Oil Production in the Gulf Continues to be AffectedBy Antonio Trujillo | Tue, 09/28/2021 - 11:19
Up to 16 percent of oil production in the Gulf of Mexico is still offline, following the two recent hurricanes which greatly damaged infrastructure and operations.
Hurricane Ida and Hurricane Nicholas’ aftermath in oil production in the Gulf keeps taking its toll. According to the United States Bureau of Safety and Environmental Enforcement (BSEE), up to 16 percent of crude oil production, approximately 300,000 barrels per day, is offline as companies deal with damage control and restoration. Ida’s effects in particular are expected to linger, as revealed by the bureau’s final report on devastation.

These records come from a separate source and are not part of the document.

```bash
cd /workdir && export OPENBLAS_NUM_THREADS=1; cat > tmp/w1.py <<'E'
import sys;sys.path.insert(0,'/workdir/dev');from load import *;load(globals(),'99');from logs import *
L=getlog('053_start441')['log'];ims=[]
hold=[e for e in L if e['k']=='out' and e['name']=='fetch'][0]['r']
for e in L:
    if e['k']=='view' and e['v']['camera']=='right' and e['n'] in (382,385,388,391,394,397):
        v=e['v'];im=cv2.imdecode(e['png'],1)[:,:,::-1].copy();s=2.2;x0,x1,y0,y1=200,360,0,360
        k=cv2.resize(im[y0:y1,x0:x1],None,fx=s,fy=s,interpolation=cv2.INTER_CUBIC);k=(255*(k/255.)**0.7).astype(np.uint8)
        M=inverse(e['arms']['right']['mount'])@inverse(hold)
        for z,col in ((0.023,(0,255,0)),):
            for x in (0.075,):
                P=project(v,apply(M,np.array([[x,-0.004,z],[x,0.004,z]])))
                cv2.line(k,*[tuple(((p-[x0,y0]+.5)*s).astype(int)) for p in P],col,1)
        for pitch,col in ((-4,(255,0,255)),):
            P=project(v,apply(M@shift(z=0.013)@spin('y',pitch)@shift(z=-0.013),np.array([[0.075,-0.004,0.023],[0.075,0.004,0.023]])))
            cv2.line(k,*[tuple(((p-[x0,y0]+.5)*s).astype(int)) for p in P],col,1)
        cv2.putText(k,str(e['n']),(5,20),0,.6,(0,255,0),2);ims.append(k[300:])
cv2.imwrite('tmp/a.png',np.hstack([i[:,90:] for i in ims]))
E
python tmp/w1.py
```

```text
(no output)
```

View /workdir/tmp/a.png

The same report shows that 31 production platforms are still evacuated, all of them located offshore in the Gulf. Gas production has suffered as well, with approximately 25 percent of production offline. Moreover, the report revealed that Hurricane Ida is “responsible for the largest-ever initial loss of crude oil production in the U.S. Gulf of Mexico from a hurricane.” Indeed, at the time it hit, Ida took with itself almost the entire oil production capabilities in the U.S. part of the Gulf, and up until Sept. 14, about half remained shut down.
While companies are doing their best to cope with damages, others have had to take more severe measures. For instance, Shell has revealed that operations in at least one of its platforms are likely to remain offline for the remainder of the year due to the damage it took, affecting next year’s output already. For instance, a refinery owned by Phillips 66 has been shut down for good, foregoing all repair efforts.

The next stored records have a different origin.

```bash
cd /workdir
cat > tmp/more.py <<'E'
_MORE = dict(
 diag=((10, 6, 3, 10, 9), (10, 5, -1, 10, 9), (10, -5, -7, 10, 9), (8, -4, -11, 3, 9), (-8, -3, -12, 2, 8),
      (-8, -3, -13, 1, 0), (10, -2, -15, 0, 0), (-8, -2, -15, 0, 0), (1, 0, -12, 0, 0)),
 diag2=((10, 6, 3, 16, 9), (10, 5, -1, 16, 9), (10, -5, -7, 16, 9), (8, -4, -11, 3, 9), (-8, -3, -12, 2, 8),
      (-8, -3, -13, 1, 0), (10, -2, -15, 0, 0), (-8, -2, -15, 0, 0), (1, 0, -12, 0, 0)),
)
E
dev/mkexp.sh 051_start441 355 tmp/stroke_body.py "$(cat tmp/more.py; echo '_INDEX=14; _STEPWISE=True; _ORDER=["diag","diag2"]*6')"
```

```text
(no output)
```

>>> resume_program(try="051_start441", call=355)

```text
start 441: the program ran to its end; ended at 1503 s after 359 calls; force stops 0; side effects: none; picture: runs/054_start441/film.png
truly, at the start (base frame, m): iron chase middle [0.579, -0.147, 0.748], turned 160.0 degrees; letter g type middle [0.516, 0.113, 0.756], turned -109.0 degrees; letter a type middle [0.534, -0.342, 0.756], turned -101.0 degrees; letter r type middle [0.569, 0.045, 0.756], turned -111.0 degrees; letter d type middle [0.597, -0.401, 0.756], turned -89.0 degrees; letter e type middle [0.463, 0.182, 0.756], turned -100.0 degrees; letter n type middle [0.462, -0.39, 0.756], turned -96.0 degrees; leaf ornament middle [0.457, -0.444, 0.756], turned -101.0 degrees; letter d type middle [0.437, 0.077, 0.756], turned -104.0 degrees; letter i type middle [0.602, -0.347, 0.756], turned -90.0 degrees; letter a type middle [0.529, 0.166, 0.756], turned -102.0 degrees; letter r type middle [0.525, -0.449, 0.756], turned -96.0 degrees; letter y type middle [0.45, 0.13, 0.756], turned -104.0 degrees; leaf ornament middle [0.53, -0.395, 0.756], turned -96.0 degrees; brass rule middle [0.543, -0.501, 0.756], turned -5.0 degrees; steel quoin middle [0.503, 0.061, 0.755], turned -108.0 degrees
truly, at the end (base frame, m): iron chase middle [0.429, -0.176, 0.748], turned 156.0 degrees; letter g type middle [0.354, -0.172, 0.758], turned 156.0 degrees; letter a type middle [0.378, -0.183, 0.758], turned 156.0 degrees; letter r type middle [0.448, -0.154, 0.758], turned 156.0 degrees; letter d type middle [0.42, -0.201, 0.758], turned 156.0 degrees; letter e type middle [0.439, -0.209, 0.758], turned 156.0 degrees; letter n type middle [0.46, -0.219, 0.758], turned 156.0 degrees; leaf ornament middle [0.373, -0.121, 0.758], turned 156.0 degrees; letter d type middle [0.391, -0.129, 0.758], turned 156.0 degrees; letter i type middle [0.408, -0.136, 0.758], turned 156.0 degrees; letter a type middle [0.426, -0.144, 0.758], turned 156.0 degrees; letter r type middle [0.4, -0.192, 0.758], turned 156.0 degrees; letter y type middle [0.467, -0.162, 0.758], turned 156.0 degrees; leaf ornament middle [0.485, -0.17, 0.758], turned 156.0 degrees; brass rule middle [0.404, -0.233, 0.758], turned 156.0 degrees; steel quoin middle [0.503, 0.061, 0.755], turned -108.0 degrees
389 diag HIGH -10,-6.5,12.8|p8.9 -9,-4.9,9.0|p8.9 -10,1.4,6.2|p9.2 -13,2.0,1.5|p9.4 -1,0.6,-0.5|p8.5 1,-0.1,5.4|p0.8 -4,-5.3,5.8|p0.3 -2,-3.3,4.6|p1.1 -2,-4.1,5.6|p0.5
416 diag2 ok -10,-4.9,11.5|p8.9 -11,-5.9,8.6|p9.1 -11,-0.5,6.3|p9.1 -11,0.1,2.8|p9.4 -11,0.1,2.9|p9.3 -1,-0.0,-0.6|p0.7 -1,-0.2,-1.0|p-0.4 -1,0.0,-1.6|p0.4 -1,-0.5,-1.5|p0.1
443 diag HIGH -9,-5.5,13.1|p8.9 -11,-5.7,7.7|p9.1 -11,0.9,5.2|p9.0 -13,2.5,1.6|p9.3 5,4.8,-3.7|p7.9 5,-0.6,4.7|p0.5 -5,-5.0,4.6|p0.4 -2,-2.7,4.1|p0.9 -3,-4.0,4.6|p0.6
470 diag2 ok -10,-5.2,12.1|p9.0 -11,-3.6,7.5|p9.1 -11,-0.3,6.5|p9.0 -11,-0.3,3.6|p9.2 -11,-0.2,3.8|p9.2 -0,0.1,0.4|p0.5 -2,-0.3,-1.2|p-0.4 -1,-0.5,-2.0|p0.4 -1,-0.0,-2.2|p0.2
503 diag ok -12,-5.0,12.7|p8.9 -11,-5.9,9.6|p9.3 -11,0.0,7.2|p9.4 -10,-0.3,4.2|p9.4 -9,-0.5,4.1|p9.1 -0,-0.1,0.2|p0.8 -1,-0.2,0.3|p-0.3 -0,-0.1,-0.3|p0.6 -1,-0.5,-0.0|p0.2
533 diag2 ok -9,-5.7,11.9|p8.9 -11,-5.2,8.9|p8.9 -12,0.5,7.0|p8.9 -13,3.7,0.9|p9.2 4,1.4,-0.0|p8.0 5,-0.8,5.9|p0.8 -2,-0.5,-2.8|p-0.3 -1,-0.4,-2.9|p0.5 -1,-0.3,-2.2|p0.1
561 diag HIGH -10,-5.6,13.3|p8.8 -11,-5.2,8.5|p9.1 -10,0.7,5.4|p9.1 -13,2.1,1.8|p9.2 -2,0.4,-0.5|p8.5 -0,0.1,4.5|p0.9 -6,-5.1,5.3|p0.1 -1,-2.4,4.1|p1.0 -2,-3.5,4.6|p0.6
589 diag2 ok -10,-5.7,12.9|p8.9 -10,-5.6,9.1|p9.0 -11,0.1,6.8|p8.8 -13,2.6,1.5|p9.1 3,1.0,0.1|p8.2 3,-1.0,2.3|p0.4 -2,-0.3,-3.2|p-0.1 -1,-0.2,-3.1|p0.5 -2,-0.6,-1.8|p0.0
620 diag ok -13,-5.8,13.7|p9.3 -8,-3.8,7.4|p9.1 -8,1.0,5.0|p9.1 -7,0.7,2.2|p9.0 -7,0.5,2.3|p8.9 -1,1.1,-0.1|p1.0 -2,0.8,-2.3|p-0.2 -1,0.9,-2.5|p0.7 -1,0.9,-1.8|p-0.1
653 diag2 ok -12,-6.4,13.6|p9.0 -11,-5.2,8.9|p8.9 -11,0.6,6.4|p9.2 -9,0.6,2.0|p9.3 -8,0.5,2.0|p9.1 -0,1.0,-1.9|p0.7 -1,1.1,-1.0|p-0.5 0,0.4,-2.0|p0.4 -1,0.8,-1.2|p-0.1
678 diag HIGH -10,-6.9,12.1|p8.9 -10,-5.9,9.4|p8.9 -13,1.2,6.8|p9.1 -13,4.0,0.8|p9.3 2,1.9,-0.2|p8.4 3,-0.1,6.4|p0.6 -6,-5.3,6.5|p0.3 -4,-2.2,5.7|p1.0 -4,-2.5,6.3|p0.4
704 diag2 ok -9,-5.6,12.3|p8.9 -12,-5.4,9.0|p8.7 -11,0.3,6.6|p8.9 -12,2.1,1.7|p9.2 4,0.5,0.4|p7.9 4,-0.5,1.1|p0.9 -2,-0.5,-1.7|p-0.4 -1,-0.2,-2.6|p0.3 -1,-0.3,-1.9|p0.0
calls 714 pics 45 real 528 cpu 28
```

The effects from both hurricanes on production have rightfully affected prices as well. On Thursday, Brent crude reached its highest level in over two months, caused by soaring fuel demand and depletion of crude inventories; it went for US$77.25 a barrel, a 1.4 percent increase and its highest since mid-July. On its part, West Texas Intermediate (WTI) went for US$73.3 a barrel, for a 1.5 percent increase.
Phil Flynn, Senior Analyst at Price Futures Group, said “the reality is setting in - there's more talk about global inventories tightening and there are concerns about supply issues going into winter,” referring to growing concerns about the offline facilities. Moreover, OPEC countries have struggled to increase their output due to pandemic-related delayed maintenance works.
Recently, MBN has reported on the aftermath of both hurricanes and their effects on production. Ida caused gasoline prices to rise as early this month where up to 95 percent of operations were halted, and by the time Tropical Storm Nicholas made its way too, about half of production was still shut down.